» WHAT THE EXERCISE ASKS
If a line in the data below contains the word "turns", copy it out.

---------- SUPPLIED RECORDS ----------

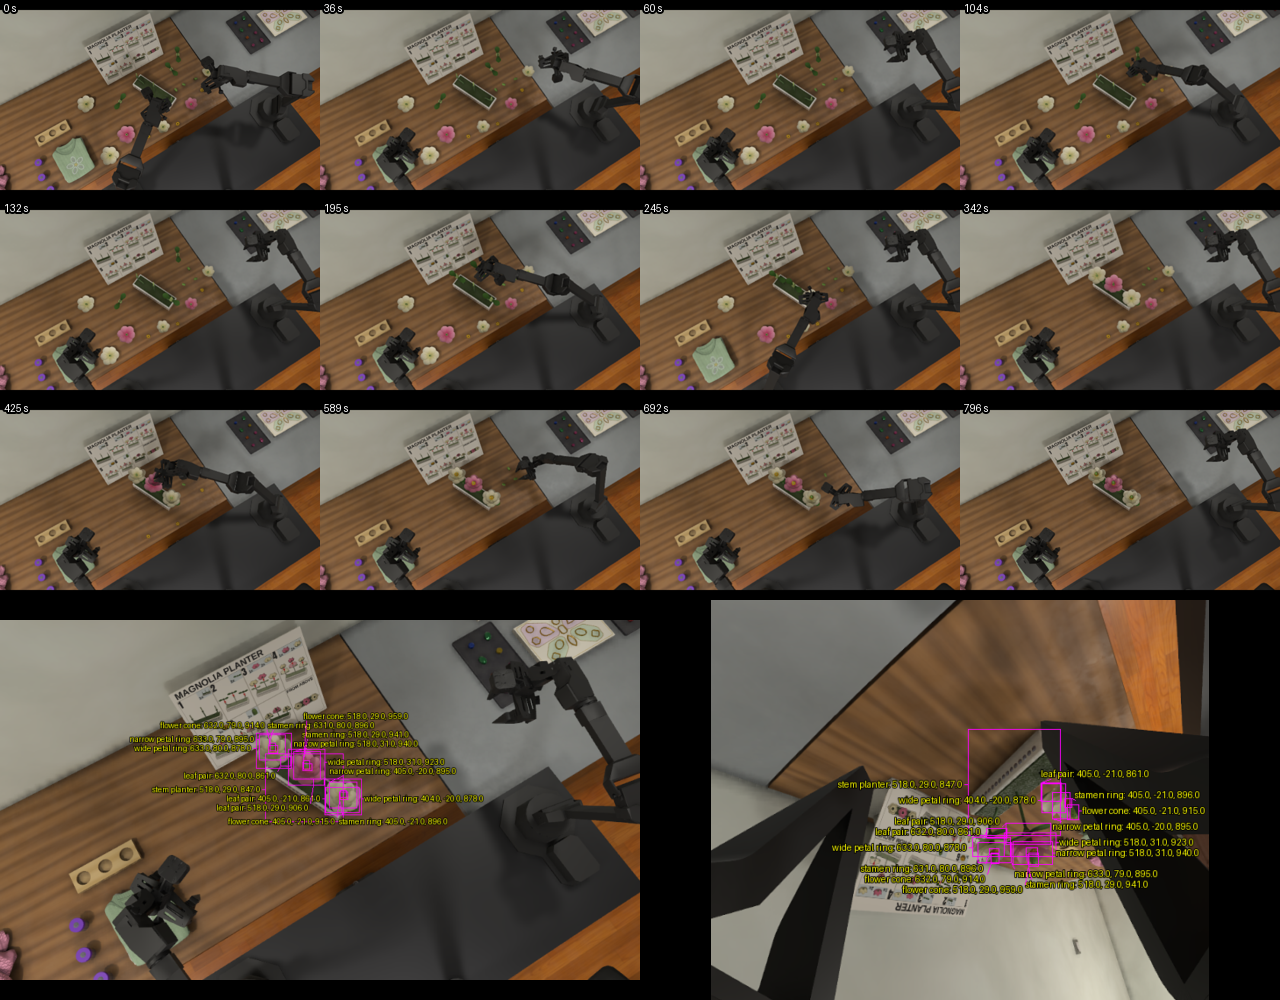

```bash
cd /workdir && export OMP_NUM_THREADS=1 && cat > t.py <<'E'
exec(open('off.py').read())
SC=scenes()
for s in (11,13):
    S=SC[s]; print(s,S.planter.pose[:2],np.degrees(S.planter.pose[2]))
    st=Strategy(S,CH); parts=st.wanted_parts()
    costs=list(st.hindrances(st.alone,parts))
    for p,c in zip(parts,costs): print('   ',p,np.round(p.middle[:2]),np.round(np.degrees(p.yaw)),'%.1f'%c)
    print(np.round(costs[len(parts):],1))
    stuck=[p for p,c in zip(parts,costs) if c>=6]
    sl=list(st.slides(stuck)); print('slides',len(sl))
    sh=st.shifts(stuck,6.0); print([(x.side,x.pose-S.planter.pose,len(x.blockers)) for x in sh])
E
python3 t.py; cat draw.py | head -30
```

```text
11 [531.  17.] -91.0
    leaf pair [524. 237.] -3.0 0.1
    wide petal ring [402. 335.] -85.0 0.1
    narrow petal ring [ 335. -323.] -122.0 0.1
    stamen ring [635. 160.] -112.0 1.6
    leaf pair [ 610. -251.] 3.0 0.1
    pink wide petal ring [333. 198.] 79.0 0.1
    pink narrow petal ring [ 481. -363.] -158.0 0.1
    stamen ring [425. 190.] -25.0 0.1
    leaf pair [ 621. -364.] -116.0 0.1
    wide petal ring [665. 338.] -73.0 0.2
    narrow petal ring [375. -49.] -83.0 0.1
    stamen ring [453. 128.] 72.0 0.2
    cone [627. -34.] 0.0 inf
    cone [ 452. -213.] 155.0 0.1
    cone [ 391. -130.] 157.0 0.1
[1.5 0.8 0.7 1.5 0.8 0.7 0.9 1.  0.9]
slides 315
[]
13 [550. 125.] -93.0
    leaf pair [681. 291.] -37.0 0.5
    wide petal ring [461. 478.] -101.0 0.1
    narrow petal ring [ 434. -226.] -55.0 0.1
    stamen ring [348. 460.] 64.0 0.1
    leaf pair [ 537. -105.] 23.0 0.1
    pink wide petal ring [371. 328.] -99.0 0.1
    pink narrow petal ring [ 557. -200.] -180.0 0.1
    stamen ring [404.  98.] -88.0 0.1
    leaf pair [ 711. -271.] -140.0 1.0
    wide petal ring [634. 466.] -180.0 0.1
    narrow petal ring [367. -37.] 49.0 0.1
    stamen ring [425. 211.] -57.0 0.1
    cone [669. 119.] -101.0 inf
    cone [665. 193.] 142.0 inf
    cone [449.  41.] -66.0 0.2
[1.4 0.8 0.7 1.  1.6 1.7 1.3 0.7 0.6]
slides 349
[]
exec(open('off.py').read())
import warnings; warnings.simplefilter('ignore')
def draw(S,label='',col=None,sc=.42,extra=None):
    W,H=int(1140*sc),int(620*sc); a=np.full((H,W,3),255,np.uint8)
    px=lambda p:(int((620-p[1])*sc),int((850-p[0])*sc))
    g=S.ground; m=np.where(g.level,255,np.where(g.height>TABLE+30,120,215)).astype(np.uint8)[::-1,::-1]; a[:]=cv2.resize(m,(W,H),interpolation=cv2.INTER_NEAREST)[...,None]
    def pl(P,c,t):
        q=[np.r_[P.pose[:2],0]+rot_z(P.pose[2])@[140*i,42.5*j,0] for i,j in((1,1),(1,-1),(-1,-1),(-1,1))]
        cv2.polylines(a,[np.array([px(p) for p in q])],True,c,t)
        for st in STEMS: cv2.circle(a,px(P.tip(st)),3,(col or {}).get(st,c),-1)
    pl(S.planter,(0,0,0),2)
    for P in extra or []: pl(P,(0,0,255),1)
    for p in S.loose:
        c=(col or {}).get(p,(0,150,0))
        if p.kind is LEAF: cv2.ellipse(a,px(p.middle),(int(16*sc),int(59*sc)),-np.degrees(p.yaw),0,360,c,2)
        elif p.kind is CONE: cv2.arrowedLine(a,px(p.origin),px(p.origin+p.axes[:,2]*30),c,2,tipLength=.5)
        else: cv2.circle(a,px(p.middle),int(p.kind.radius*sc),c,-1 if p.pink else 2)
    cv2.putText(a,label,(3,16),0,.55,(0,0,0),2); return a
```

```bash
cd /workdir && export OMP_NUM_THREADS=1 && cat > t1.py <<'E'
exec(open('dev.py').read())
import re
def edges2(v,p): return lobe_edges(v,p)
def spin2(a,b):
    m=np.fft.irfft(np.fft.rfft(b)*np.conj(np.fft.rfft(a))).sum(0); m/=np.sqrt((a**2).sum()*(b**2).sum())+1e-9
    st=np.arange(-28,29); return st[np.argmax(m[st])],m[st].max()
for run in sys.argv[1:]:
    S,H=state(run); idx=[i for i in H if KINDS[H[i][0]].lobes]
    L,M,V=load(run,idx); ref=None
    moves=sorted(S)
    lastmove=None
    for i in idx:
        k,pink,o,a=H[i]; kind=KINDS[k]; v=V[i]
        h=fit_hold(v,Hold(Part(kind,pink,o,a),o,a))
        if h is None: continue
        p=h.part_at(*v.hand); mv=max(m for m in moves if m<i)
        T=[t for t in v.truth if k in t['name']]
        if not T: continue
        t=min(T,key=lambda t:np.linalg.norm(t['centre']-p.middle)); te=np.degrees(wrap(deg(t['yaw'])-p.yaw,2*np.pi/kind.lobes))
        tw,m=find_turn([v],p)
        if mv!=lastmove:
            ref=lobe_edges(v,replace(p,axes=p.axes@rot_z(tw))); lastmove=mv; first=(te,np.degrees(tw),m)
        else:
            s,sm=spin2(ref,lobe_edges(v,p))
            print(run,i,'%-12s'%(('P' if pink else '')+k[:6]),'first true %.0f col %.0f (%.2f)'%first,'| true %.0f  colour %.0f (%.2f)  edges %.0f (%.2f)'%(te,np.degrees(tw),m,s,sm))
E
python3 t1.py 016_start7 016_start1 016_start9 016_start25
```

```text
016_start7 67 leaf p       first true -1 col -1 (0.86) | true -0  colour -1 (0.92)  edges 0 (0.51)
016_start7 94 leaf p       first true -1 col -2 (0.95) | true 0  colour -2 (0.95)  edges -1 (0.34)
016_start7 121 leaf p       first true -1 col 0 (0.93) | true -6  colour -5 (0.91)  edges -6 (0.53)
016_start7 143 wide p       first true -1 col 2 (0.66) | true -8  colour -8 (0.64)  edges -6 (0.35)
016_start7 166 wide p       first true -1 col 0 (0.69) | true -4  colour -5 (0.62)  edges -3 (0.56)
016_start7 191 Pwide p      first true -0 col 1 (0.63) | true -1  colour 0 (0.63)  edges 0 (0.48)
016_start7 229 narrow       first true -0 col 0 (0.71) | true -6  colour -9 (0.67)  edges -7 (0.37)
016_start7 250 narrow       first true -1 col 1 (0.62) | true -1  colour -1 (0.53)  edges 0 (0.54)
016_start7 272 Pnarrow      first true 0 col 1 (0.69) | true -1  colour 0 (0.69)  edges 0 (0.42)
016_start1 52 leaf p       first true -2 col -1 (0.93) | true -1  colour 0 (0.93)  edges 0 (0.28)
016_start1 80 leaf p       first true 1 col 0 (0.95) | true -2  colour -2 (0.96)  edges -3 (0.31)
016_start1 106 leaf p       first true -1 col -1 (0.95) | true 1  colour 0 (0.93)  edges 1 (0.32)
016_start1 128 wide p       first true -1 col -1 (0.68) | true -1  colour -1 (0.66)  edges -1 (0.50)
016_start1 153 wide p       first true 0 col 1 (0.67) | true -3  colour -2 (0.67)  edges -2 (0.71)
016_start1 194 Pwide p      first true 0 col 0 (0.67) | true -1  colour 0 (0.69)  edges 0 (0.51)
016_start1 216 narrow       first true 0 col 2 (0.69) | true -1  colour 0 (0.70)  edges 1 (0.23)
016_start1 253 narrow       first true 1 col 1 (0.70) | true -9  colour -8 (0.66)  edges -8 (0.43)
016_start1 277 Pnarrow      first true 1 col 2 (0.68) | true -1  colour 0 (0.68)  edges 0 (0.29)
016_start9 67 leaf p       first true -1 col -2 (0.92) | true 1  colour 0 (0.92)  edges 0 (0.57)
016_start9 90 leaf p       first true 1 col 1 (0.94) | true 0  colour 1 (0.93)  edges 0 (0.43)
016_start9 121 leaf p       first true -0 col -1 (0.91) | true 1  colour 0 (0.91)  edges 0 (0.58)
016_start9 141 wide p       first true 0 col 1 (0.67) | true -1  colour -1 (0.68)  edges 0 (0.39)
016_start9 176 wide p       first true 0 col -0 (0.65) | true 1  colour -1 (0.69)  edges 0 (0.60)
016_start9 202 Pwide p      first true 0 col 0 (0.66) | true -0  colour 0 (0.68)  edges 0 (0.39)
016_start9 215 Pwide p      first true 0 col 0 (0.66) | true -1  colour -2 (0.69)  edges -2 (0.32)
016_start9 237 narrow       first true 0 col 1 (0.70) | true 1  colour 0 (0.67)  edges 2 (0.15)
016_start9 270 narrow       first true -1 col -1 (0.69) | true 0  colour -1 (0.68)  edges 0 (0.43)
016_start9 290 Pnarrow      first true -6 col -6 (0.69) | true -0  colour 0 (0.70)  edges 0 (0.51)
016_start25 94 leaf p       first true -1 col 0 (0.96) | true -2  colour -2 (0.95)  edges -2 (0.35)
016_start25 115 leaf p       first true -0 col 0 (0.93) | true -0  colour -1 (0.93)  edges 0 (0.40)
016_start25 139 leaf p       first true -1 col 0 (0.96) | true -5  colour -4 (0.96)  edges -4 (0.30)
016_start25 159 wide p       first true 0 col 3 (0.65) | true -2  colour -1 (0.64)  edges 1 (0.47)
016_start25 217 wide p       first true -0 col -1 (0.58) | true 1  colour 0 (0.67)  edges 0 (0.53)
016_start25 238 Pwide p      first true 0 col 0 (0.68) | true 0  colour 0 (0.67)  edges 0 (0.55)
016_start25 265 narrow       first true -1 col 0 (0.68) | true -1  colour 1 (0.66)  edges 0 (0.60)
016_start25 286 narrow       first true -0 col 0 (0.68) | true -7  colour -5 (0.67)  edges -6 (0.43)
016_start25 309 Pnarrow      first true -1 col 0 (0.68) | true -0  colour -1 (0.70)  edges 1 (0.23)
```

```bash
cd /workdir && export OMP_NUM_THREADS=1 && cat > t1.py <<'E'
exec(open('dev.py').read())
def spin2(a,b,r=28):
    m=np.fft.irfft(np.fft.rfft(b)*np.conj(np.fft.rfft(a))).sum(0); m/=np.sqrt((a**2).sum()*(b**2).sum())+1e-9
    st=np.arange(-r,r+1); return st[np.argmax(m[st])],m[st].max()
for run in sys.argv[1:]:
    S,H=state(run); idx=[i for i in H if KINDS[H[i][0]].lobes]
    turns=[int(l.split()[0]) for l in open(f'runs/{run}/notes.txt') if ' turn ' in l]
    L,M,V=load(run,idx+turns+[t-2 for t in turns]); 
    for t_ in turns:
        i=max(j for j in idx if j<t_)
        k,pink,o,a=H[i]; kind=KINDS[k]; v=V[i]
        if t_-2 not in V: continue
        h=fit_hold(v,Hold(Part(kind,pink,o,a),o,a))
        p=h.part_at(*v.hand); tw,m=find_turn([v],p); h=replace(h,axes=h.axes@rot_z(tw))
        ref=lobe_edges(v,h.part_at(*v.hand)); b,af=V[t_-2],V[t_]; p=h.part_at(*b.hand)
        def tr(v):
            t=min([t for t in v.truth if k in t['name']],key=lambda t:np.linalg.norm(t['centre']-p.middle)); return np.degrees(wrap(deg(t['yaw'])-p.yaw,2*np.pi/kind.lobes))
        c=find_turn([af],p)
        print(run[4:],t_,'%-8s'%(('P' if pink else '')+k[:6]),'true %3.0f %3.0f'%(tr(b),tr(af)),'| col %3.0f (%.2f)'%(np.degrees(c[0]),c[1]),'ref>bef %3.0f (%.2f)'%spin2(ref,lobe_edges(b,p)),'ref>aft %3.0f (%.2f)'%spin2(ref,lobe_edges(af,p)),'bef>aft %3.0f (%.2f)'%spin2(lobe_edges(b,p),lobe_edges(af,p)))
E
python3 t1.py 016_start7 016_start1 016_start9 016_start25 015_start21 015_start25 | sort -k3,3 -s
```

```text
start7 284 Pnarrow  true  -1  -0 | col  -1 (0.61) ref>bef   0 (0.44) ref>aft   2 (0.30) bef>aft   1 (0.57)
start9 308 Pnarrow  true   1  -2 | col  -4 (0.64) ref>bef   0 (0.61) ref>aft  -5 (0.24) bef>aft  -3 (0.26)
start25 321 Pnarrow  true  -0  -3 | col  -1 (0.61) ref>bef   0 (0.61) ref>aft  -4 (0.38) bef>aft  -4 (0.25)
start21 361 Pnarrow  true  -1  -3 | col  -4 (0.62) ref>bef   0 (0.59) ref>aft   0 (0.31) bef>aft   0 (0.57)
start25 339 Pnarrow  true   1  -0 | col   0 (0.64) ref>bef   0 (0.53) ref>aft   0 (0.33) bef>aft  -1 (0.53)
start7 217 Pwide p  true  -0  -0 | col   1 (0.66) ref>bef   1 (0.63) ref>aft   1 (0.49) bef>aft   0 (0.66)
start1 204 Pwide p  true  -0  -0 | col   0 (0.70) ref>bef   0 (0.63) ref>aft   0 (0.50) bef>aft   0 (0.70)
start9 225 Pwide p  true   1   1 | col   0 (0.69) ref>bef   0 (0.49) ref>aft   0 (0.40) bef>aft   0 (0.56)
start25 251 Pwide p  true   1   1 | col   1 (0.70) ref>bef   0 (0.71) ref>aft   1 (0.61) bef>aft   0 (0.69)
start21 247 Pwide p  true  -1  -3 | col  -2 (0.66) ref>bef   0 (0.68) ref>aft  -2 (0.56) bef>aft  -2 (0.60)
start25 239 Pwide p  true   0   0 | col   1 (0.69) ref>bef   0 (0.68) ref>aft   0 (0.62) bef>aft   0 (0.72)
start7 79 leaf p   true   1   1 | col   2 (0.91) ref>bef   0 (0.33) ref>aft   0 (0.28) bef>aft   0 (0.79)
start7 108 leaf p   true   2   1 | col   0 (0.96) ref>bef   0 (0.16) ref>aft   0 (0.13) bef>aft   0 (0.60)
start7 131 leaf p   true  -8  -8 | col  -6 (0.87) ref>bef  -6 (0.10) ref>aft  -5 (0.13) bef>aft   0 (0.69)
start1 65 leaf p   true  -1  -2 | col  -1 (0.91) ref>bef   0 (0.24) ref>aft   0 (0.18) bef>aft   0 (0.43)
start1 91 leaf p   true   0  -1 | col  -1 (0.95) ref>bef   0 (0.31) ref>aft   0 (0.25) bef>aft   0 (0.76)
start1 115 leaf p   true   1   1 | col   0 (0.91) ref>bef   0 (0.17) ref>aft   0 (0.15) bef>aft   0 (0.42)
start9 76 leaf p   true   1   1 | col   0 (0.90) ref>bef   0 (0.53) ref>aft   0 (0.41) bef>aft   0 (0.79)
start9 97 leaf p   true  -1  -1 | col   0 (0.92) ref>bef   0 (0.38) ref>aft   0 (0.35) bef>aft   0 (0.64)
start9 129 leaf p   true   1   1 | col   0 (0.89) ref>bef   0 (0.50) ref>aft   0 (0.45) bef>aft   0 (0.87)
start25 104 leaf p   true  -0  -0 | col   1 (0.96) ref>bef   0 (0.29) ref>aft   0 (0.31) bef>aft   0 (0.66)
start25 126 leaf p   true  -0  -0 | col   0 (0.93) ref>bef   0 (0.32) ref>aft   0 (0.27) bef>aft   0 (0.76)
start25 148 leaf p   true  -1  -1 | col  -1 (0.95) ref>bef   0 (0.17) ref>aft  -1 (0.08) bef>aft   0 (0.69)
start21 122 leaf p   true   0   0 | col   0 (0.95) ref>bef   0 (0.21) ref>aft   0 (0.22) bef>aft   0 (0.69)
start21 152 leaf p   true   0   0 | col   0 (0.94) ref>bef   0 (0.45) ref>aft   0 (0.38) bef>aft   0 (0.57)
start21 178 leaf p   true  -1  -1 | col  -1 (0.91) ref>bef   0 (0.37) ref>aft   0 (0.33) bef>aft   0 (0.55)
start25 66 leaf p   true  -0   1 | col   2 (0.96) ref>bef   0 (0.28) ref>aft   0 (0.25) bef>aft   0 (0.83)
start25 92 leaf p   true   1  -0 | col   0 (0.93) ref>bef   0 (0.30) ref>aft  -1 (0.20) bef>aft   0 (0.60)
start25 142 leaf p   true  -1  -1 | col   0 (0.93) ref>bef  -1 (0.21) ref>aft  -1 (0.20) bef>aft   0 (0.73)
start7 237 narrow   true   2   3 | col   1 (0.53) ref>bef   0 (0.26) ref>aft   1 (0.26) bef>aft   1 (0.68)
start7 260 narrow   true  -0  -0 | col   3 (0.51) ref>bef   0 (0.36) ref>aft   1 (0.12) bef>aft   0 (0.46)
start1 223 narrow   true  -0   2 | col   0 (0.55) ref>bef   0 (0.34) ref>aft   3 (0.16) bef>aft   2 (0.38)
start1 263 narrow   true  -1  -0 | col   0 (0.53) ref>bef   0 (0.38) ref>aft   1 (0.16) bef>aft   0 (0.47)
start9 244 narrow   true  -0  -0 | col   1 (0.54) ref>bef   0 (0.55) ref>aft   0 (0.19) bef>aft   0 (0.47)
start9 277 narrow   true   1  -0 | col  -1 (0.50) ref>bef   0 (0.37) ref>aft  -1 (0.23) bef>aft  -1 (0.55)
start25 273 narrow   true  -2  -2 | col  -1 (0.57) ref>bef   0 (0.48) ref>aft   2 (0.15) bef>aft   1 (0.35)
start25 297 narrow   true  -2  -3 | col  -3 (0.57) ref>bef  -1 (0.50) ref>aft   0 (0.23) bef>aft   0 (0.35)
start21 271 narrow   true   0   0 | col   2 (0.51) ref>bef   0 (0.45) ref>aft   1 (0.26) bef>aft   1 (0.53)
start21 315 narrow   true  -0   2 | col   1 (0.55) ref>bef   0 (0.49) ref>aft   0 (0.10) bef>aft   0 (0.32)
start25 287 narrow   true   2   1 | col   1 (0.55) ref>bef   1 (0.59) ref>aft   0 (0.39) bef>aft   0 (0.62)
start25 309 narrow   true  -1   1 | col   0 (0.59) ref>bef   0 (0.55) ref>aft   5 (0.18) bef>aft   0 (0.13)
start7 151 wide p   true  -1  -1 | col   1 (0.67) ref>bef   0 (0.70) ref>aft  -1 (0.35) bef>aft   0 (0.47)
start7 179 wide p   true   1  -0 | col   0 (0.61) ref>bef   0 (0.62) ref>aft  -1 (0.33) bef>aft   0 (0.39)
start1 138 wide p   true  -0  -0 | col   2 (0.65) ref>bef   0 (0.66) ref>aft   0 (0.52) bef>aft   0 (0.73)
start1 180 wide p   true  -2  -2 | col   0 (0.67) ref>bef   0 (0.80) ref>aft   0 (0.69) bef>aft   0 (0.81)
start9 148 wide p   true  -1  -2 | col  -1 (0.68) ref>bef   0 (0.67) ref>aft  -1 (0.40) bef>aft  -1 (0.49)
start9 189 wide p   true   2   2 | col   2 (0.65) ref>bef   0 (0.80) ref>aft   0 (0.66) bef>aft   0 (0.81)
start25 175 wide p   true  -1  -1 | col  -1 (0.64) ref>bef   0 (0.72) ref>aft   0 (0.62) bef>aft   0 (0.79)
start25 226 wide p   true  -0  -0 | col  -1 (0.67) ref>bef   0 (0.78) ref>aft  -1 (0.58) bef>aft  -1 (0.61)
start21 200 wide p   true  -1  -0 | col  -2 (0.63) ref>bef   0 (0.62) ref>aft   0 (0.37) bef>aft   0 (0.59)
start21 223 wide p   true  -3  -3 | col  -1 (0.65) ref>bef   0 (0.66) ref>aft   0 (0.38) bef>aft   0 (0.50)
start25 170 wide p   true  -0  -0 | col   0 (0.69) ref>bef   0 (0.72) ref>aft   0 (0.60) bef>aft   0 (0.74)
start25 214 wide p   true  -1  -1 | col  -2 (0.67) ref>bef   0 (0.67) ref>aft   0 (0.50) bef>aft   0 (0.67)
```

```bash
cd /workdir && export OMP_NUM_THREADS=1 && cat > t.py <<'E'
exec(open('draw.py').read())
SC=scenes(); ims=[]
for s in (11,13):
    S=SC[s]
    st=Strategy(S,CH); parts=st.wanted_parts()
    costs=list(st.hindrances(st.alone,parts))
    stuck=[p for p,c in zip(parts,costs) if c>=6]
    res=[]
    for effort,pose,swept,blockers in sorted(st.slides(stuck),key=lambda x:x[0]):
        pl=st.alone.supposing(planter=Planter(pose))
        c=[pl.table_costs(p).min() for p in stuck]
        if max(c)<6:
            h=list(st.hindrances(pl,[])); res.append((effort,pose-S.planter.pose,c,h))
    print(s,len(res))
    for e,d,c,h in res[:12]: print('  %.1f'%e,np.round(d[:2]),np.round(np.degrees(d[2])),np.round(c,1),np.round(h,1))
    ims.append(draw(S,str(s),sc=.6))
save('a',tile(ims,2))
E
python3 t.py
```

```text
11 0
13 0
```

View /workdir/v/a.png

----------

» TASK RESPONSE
    turns=[int(l.split()[0]) for l in open(f'runs/{run}/notes.txt') if ' turn ' in l]
    L,M,V=load(run,idx+turns+[t-2 for t in turns]); 
    for t_ in turns:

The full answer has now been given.